The federalization of Buenos Aires was the process by which the city of Buenos Aires, until then capital of the Buenos Aires Province, was politically separated from the latter to put it under direct control of the national government as a federal territory. That had been a constant aspiration of the other provinces of Argentina since the formation of the republic. However, harsh political debates around the issue prevented the federalization until 1880, more than sixty years and a long civil war later.

== Argentine Constitution ==
The first successful Constitutional Convention, which took place in 1853, defined in Article 3 the status of Buenos Aires:

The Authorities that exercise the Federal Government reside in the City of Buenos Aires, which is declared capital of the Confederacy by a special law.

The terms Argentine Confederacy were used in those days to designate Argentina (the usage would evolve, and the term Argentine Republic is now used instead). The article could not be enforced, as Buenos Aires withdrew from the convention and formed a separate state. When the province rejoined the country in 1860, an amendment was made to the constitution, which subtly changed Article III:

The Authorities that exercise the Federal Government, reside in the city that is declared Capital of the Republic by a special law of Congress, previous cession made by one or more provincial legislatures from the territory to be federalized.
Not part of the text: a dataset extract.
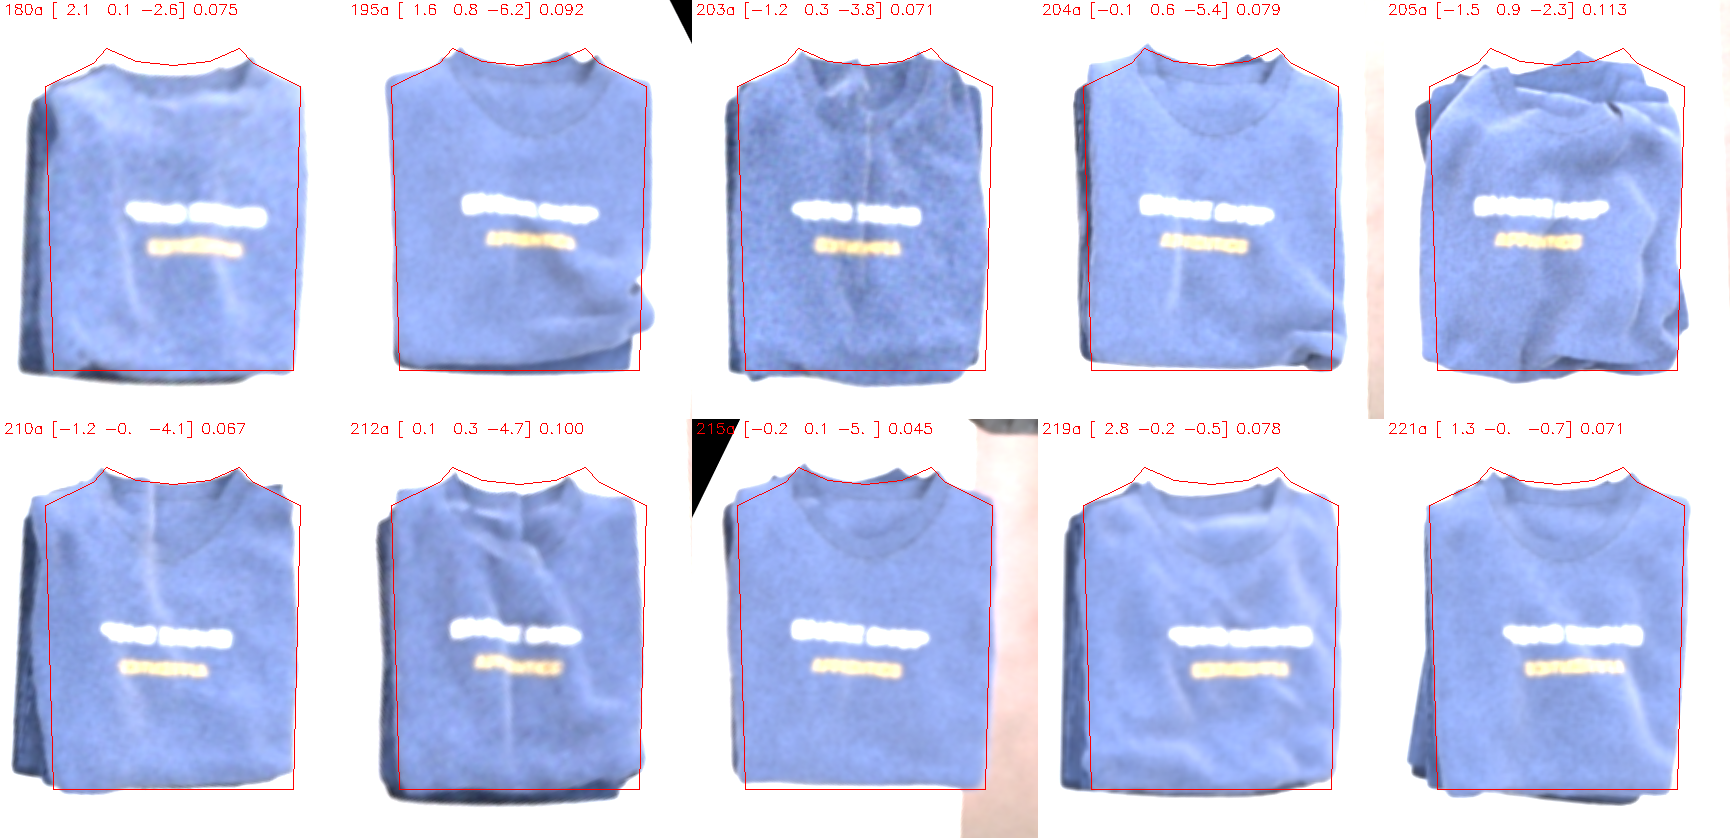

The change did not declare Buenos Aires as the national capital right away, and it left an open door for another city to be declared so. Although the city was made capital in the end, the change was satisfactory for the porteños as well as the rest of the country and so it remained.

== History ==
=== Buenos Aires and the provinces ===
The weight of a larger population and the economic and commercial importance of the city as the only deep water port of the country were decisive factors in the relationship between the federated provinces. That inequality was seen since the first years of the state, when after the May Revolution the Buenos Aires porteños were reluctant to accept the deputies of the interior in the First Junta, and became more severe during the long period of political instability of the First and Second triumvirates and the Directory. The attempts of 1819 and 1826 to dictate a Unitarian constitution to centralize in Buenos Aires the direct administrative power over the entire national territory pushed the situation, and the political measures taken by the provinces in the successive years, such as the Federal Pact, were oriented on avoiding such situations from taking place.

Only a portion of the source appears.